When the doctor is called to a friend’s house to investigate an unidentified corpse on the pool table, the story starts to unfold. The body is a blank. It looks remarkably like the homeowner, but it’s not quite fleshed-in yet. Apparently bodies are being grown, somehow, in the shape of their hosts. The blanks soon take over the mannerisms and memories of the hosts, replacing the human with the snatcher. They eventually find the source of the blanks, giant cabbage-like plants that ooze slime.

Miles and Becky have to try to find help from the shrinking population of normal humans, while fighting off sleep, which is when the snatchers can take over your body.

Snatchers as Thriller

As a thriller, Invasion of the Body Snatchers is good. There are some genuinely creepy moments, augmented by a musical score from Carmen Dragon. Later in the film, our protagonists literally don’t know whom they can trust. The uncertainty and wariness is chilling. And though some might find the pods a little cheezy, I found their organic simplicity to be an excellent “special effect” for the price.

But the best, creepiest, most effective scenes earn their power by their context in this movie. A small park at a downtown intersection bustles with activity. It’s pure Americana — a scene you could find in any small town on a Saturday morning. And yet, it’s the scariest scene in the movie because we suspect that most, if not all, of these people are inhuman.

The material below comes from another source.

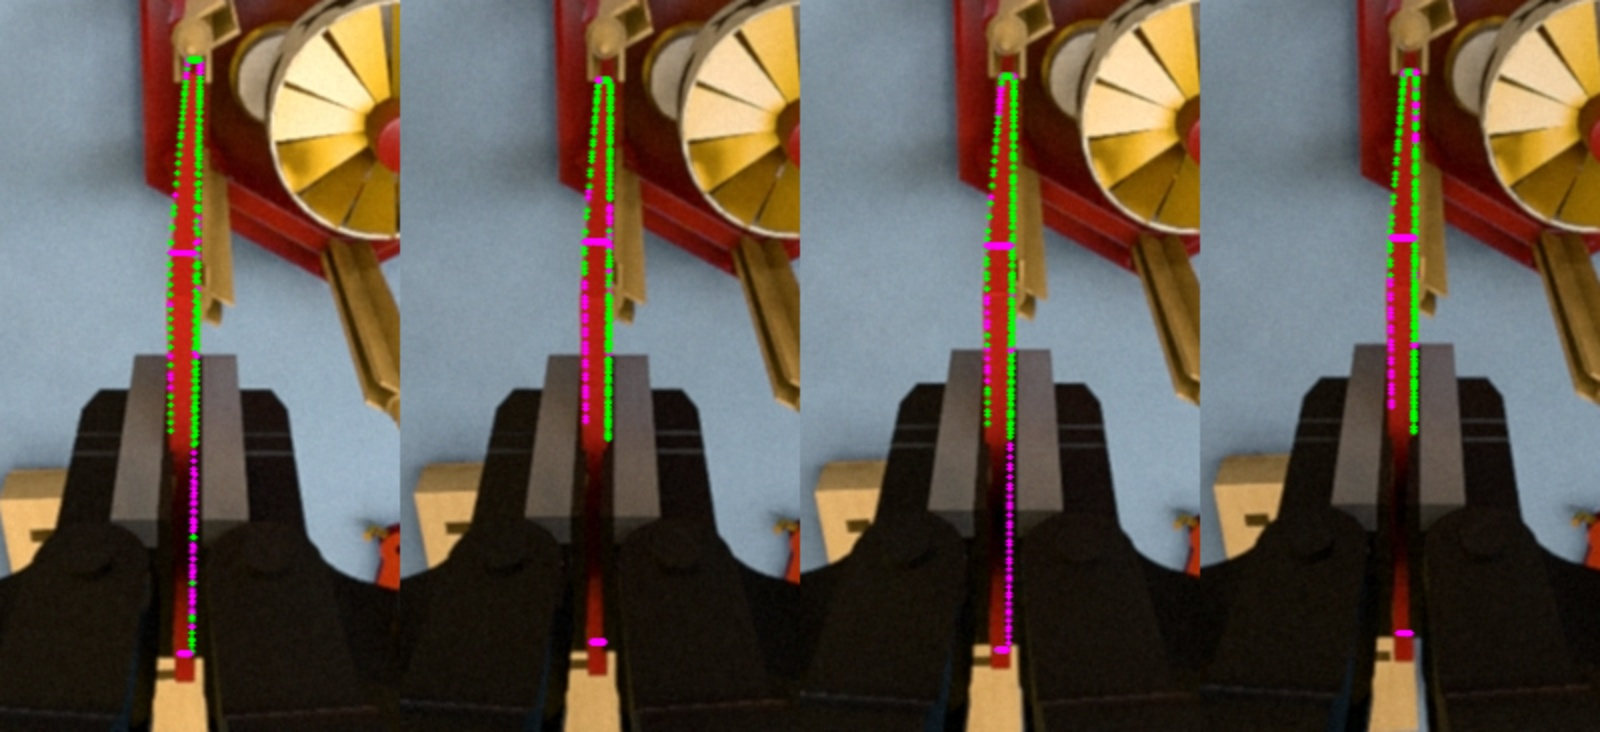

And when the townspeople suddenly move with their hive mind, you might just jump out of your seat.

Taken as a whole, the movie doesn’t fare so well. The chase scene up through the hills saps the movie of its momentum. The third act is drawn out too long (although the ending scene works pretty well). And although there is some very good social commentary in Invasion of the Body Snatchers, it’s a little scattered for my tastes.

Snatchers as Social Commentary

But even if it’s scattered, the social commentary still raises Invasion of the Body Snatchers to near the top of the list of great horror movies.

The horror in Body Snatchers comes in part from the fact that we can’t tell our friends from our enemies. In 1955, that probably resonated with the anti-communist sentiments in the United States. You can’t tell a commie just by looking. They could be anywhere!

Another part of the horror is the oppressive conformity (kind of like a zombie movie, but less so). Those who’ve been assimilated lose their identity and their will, and worst of all, they don’t even know it.

This part of the horror is a little more subtle, at least to a rationalist such as myself. The fact that the old you and the new you are so similar is viscerally disturbing, but it had me scratching my head — if the average person can’t tell the difference in the victim, then how is he really worse off? Becky describes the potential outcome: “an untroubled world where everyone’s the same; no need for love, desire, ambition, faith.” There are some days where, to me, that sounds pretty good.

But in 1955, that also probably sounded like creeping Communism, and it was may have been more ominous then than it is now. Nevertheless, my own generation produced the Borg, those hive-minded villains on Star Trek. And Shaun of the Dead, Dawn of the Dead, and 28 Days all opened within a year of each other, and they went over very well.

So Invasion of the Body Snatchers tapped — taps — into something in us that we still fear today. Perhaps that’s why it’s such a lasting movie.